23. Illness is not a competition.
Not only have I found disabled people/invisible illness sufferers comparing symptoms, I’ve also had people tell me how difficult their life is in comparison to mine. Any illness sucks. It doesn’t matter what it is, how long you’ve had it, or how much it impacts your life. If you’re ill, you are ill. Mental or physical, something is NOT working right in your body. Those people deserve your love and support, not your frequent attempts to compete with them.
24. Nothing ever goes the way you plan.
I’ve given up making long term or detailed plans, especially with my multiple illnesses. Even without them I doubt anything would go as planned. It’s the nature of life and chaos. Learning to roll with the changes isn’t easy but also a necessity. Give it ago on a small scale and slowly build upwards.
25. Gender equality doesn’t exist.
Gender equality and especially the pay gap between genders has been in the news throughout 2015. Many people claim that gender inequality doesn’t exist, that women can work and vote and that’s enough. As a young woman I distinctly disagree. I get stared at by men, not because I look amazing because I really don’t, but because I have breasts. They do it without shame, and when you stare back most just keep staring. A few may look away guiltily when they’re caught. If workmen come to the house to fix something I can guarantee they will be male and will treat me like an air-headed house wife. If I go to a video games store the male staff will talk directly to my fiancé, or talk down to me. Hell, I’ve even had female staff do it to me. These are just a handful of circumstances.
26. People from the past know the past you.
This didn’t really come to me until very recently when I saw a similar statement on one of those words of wisdom things shared on facebook.
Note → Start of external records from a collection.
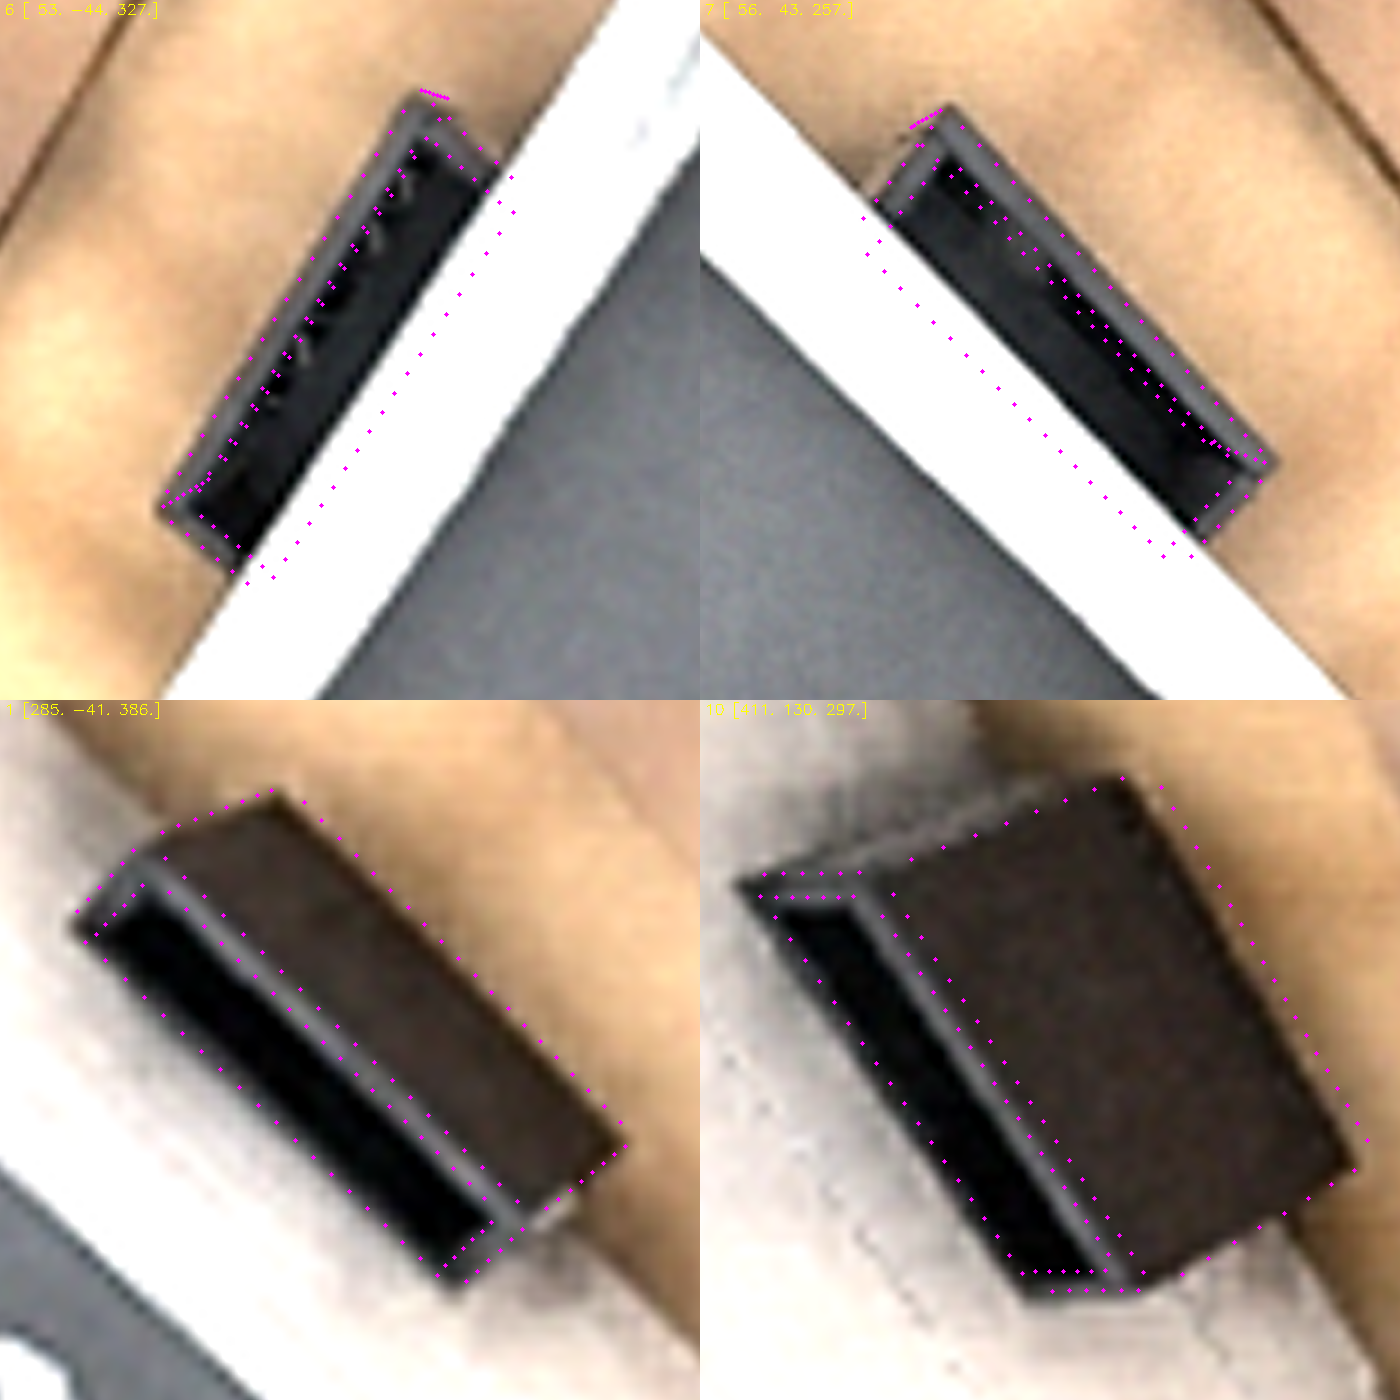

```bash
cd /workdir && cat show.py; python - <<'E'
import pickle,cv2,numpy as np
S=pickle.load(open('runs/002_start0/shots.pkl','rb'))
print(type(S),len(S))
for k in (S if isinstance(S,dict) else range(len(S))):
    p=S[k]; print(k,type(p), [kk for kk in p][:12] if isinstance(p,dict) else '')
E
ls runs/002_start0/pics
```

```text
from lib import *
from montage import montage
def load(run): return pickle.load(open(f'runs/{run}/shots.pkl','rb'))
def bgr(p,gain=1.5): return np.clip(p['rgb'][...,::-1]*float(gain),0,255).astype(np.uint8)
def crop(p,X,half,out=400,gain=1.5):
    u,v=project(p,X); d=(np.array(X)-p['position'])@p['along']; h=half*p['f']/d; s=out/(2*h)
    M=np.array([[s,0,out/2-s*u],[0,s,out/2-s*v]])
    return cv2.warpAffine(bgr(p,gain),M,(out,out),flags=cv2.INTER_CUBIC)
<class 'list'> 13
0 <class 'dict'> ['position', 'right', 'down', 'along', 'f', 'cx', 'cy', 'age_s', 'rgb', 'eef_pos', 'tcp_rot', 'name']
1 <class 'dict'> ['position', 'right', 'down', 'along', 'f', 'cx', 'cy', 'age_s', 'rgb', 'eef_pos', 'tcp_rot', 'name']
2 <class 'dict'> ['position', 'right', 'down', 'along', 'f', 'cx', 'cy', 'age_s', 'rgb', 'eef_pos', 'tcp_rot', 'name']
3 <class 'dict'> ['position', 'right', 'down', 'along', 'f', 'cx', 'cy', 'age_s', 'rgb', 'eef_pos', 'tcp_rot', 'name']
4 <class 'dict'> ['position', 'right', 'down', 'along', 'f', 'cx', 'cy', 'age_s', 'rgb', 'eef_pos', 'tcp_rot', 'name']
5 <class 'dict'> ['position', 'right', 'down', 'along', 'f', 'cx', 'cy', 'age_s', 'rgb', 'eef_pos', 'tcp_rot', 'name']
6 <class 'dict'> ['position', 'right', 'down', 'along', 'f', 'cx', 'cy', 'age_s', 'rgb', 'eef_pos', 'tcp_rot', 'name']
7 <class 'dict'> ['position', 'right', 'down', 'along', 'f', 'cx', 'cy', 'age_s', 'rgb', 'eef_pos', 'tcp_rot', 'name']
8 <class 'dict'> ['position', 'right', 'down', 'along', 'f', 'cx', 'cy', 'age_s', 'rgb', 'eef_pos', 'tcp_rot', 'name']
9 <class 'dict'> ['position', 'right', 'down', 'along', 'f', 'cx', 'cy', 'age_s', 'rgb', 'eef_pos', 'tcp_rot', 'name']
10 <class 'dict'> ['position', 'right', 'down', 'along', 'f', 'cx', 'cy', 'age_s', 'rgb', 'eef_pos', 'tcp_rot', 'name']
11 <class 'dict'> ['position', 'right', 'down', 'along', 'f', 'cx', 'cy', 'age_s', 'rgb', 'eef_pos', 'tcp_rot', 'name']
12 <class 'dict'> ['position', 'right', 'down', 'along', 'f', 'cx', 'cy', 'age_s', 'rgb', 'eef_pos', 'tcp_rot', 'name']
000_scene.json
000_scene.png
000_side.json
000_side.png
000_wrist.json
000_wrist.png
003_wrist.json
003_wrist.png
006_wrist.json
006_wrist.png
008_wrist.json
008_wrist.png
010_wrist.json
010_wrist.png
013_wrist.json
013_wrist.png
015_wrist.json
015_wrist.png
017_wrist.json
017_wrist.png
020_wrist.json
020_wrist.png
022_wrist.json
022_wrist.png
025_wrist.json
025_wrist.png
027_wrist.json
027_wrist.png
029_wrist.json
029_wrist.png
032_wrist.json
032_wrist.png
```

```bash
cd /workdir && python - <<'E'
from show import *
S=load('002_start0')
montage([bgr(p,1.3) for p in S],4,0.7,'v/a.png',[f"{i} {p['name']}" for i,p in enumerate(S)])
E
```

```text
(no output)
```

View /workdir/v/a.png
I have always been very concerned with the past, with what people think of me and what I had done. While I knew I had changed and overcome past issues, I found it difficult to let go what others thought of me. But that is just it; they don’t know me now. They knew me then, in difficult circumstances and a different stage of my health.
27. Real friends will stick with you through everything – and I mean everything.
It infuriates me when I hear people speak of being badly treated by those who are supposed to be their friends. The fact is that real friends will do exactly what that idiom says; they’ll help you bury the body. I’ve dealt with a lot of teenage angst and mental health issues so I’ve not always been the best friend ever. That means I value those who have stuck with me beyond measure.
28. Harm ye none and do as ye will.
As a Pagan I follow the Wiccan Rede, but this line has always been something I think everyone should follow. Do what you want, live life the way you want to – but don’t harm anyone else while you do it. If you live your life that way then you’re not wrong or abnormal. No matter what society or religion says.
29. Try things for yourself.
While I listen to recommendations, I believe in trying things for myself. I frequently find myself loving movies or books that are slated by others. This goes for other experiences in life; try it, don’t just listen to that friend or relative who tells you it’s a bad idea just because they heard so from a friend. Everyone’s different, remember, so what suits someone else might be perfect for you.
30. Be yourself.
And the final lesson of my 30 years; be yourself. It is very difficult to do, especially with so much pressure from society to conform and act like everyone else. Maybe that works for some people, but others were born quirky with imaginations that need to be unleashed.